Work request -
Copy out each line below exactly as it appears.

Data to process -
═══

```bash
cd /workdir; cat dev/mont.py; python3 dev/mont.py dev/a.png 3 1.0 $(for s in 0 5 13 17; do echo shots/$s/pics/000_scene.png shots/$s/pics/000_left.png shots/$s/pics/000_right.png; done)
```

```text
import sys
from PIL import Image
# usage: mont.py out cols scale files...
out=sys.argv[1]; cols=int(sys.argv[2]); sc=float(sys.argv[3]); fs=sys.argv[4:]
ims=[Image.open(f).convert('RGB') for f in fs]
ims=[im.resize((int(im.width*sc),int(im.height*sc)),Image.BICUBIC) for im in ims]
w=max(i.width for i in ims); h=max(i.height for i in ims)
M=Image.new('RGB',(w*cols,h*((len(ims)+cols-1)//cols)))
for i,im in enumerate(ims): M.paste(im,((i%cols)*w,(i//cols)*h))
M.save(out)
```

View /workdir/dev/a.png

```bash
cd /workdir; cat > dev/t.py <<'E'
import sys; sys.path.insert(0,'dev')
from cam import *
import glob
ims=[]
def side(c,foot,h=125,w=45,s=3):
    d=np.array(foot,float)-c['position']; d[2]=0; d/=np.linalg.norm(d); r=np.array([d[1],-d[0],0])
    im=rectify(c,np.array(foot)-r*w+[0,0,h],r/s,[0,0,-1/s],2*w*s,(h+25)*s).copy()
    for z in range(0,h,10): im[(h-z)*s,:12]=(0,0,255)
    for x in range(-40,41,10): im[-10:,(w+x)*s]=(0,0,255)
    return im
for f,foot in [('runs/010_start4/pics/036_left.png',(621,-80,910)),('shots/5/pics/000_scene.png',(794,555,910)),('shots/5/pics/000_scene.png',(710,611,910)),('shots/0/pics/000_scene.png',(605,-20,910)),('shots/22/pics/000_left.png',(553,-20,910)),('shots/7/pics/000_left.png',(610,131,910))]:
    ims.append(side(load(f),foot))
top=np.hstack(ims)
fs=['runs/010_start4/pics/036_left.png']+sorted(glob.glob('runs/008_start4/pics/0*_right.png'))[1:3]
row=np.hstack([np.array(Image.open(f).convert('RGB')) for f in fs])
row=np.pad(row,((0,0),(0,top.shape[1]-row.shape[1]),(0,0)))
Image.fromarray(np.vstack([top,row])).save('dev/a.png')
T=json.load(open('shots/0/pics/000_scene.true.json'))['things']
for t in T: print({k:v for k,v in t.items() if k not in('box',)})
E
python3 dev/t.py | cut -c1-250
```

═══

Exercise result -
```bash
cd /workdir; cat dev/mont.py; python3 dev/mont.py dev/a.png 3 1.0 $(for s in 0 5 13 17; do echo shots/$s/pics/000_scene.png shots/$s/pics/000_left.png shots/$s/pics/000_right.png; done)
```

```text
import sys
from PIL import Image
# usage: mont.py out cols scale files...
out=sys.argv[1]; cols=int(sys.argv[2]); sc=float(sys.argv[3]); fs=sys.argv[4:]
ims=[Image.open(f).convert('RGB') for f in fs]
ims=[im.resize((int(im.width*sc),int(im.height*sc)),Image.BICUBIC) for im in ims]
w=max(i.width for i in ims); h=max(i.height for i in ims)
M=Image.new('RGB',(w*cols,h*((len(ims)+cols-1)//cols)))
for i,im in enumerate(ims): M.paste(im,((i%cols)*w,(i//cols)*h))
M.save(out)
```

View /workdir/dev/a.png

```bash
cd /workdir; cat > dev/t.py <<'E'
import sys; sys.path.insert(0,'dev')
from cam import *
import glob
ims=[]
def side(c,foot,h=125,w=45,s=3):
    d=np.array(foot,float)-c['position']; d[2]=0; d/=np.linalg.norm(d); r=np.array([d[1],-d[0],0])
    im=rectify(c,np.array(foot)-r*w+[0,0,h],r/s,[0,0,-1/s],2*w*s,(h+25)*s).copy()
    for z in range(0,h,10): im[(h-z)*s,:12]=(0,0,255)
    for x in range(-40,41,10): im[-10:,(w+x)*s]=(0,0,255)
    return im
for f,foot in [('runs/010_start4/pics/036_left.png',(621,-80,910)),('shots/5/pics/000_scene.png',(794,555,910)),('shots/5/pics/000_scene.png',(710,611,910)),('shots/0/pics/000_scene.png',(605,-20,910)),('shots/22/pics/000_left.png',(553,-20,910)),('shots/7/pics/000_left.png',(610,131,910))]:
    ims.append(side(load(f),foot))
top=np.hstack(ims)
fs=['runs/010_start4/pics/036_left.png']+sorted(glob.glob('runs/008_start4/pics/0*_right.png'))[1:3]
row=np.hstack([np.array(Image.open(f).convert('RGB')) for f in fs])
row=np.pad(row,((0,0),(0,top.shape[1]-row.shape[1]),(0,0)))
Image.fromarray(np.vstack([top,row])).save('dev/a.png')
T=json.load(open('shots/0/pics/000_scene.true.json'))['things']
for t in T: print({k:v for k,v in t.items() if k not in('box',)})
E
python3 dev/t.py | cut -c1-250
```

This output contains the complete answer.